M. Roland Courteau. Ce n’est pas vrai !

Mme Joëlle Garriaud-Maylam. Alors que la France traverse une très grave crise et que le calendrier législatif ne semble pas moins chargé que d’habitude, je m’interroge sur la pertinence du vote d’une proposition de loi dont les dispositions sont déjà satisfaites par le dispositif législatif en vigueur.

M. Roland Courteau. C’est faux !

M. Bernard Piras. Il s’agit d’un décret et non d’une loi !

Mme Joëlle Garriaud-Maylam. L’article 1er de ce texte tend à instituer une journée d’hommage à la mémoire des victimes civiles et militaires de la guerre d’Algérie et des combats en Tunisie et au Maroc.

Mme Joëlle Garriaud-Maylam. Or, celle-ci existe depuis 2003. Le décret du 26 septembre 2003 a en effet institué « une journée » (Protestations sur les travées du groupe CRC, du groupe socialiste et du groupe écologiste, ainsi que sur certaines travées du RDSE.)

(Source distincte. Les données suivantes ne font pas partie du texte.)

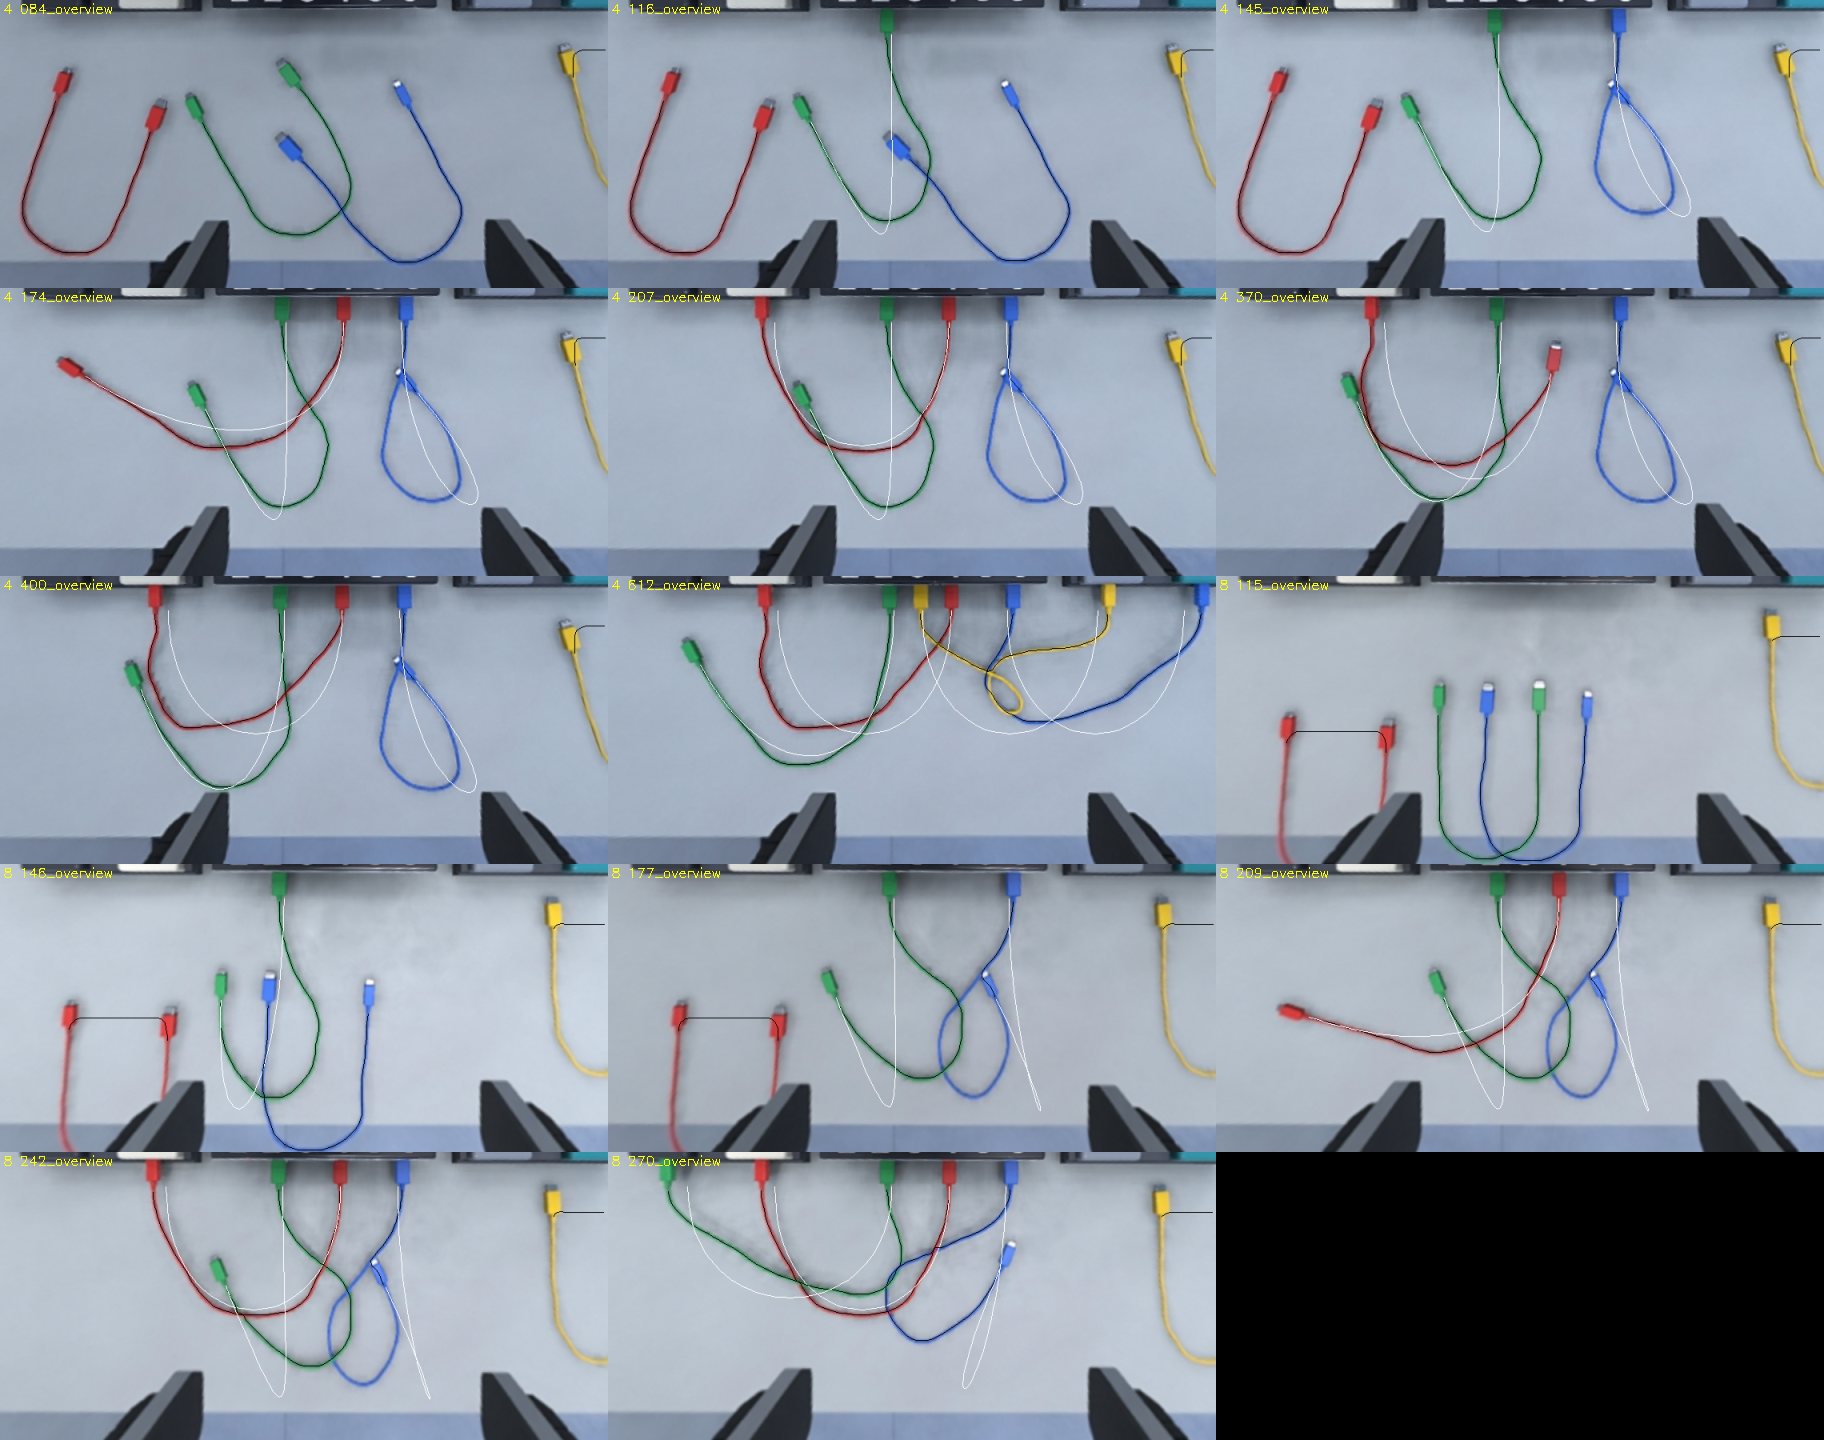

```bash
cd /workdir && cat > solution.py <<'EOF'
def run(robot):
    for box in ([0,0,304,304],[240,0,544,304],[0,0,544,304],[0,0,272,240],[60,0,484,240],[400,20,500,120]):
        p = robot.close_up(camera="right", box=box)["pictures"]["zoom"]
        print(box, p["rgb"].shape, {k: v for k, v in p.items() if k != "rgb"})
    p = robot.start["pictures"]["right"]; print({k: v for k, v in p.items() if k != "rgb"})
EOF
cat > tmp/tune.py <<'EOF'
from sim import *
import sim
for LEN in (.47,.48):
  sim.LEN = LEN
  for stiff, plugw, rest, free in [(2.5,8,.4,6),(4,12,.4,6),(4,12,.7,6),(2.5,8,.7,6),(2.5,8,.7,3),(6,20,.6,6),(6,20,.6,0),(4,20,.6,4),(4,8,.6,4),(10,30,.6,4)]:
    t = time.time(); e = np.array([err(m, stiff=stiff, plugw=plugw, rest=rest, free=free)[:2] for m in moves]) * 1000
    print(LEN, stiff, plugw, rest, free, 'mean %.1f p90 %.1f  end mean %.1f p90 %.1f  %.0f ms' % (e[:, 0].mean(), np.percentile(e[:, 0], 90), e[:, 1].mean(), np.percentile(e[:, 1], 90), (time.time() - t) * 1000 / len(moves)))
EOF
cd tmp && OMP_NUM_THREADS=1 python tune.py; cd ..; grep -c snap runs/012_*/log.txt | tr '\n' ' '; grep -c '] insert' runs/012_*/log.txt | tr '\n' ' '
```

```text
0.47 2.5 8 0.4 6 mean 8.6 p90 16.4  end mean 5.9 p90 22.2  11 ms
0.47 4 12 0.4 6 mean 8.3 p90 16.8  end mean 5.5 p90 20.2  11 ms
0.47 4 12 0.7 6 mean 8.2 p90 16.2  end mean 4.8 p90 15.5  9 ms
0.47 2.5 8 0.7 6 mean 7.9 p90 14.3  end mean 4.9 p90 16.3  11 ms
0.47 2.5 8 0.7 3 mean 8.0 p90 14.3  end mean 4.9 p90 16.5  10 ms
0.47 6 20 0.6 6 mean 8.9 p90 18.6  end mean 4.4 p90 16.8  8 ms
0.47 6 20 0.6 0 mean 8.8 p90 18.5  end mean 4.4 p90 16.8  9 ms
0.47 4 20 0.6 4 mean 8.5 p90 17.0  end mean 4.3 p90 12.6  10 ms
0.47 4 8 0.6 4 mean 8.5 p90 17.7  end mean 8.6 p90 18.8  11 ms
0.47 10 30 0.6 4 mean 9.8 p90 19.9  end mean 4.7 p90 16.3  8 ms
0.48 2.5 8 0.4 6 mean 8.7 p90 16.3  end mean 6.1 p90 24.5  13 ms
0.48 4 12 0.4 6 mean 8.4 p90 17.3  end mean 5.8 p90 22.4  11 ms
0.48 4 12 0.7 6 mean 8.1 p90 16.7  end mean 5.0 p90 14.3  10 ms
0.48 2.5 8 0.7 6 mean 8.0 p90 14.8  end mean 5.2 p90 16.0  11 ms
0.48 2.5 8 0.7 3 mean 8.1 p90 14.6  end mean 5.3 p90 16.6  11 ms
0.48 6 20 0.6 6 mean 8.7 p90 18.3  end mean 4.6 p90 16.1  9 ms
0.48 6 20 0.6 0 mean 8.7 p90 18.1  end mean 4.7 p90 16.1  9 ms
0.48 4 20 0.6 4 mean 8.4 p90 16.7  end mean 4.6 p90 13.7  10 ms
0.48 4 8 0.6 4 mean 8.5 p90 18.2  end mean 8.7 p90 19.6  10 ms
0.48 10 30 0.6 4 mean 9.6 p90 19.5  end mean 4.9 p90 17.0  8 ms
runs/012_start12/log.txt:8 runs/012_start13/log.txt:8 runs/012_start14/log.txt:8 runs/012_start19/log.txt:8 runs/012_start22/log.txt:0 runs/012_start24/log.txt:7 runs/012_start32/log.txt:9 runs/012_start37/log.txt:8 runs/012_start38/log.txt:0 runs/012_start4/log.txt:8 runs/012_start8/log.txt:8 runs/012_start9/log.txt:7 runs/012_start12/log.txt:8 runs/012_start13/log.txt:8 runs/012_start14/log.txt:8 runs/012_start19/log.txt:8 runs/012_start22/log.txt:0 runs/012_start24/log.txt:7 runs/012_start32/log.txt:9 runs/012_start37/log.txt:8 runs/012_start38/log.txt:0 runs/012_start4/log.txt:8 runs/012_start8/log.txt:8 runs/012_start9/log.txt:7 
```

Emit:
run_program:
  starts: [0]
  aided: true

M. Guy Fischer. Cette journée ne correspond à rien !

Mme Joëlle Garriaud-Maylam. Le décret du 26 septembre 2003, je le répète, a institué « une journée nationale d’hommage aux morts pour la France durant la guerre d’Algérie et les combats du Maroc et de la Tunisie ». Ses dispositions ont été complétées deux ans plus tard par la loi du 23 février 2005 portant reconnaissance de la Nation et contribution nationale en faveur des Français rapatriés.

M. Guy Fischer. Ce texte est un scandale !

Mme Joëlle Garriaud-Maylam. Cette loi rend solennellement hommage aux personnes disparues et aux populations civiles victimes de massacres ou d’exactions commis durant la guerre d’Algérie et après le 19 mars 1962 en violation des accords d’Évian, ainsi qu’aux victimes civiles des combats de Tunisie et du Maroc.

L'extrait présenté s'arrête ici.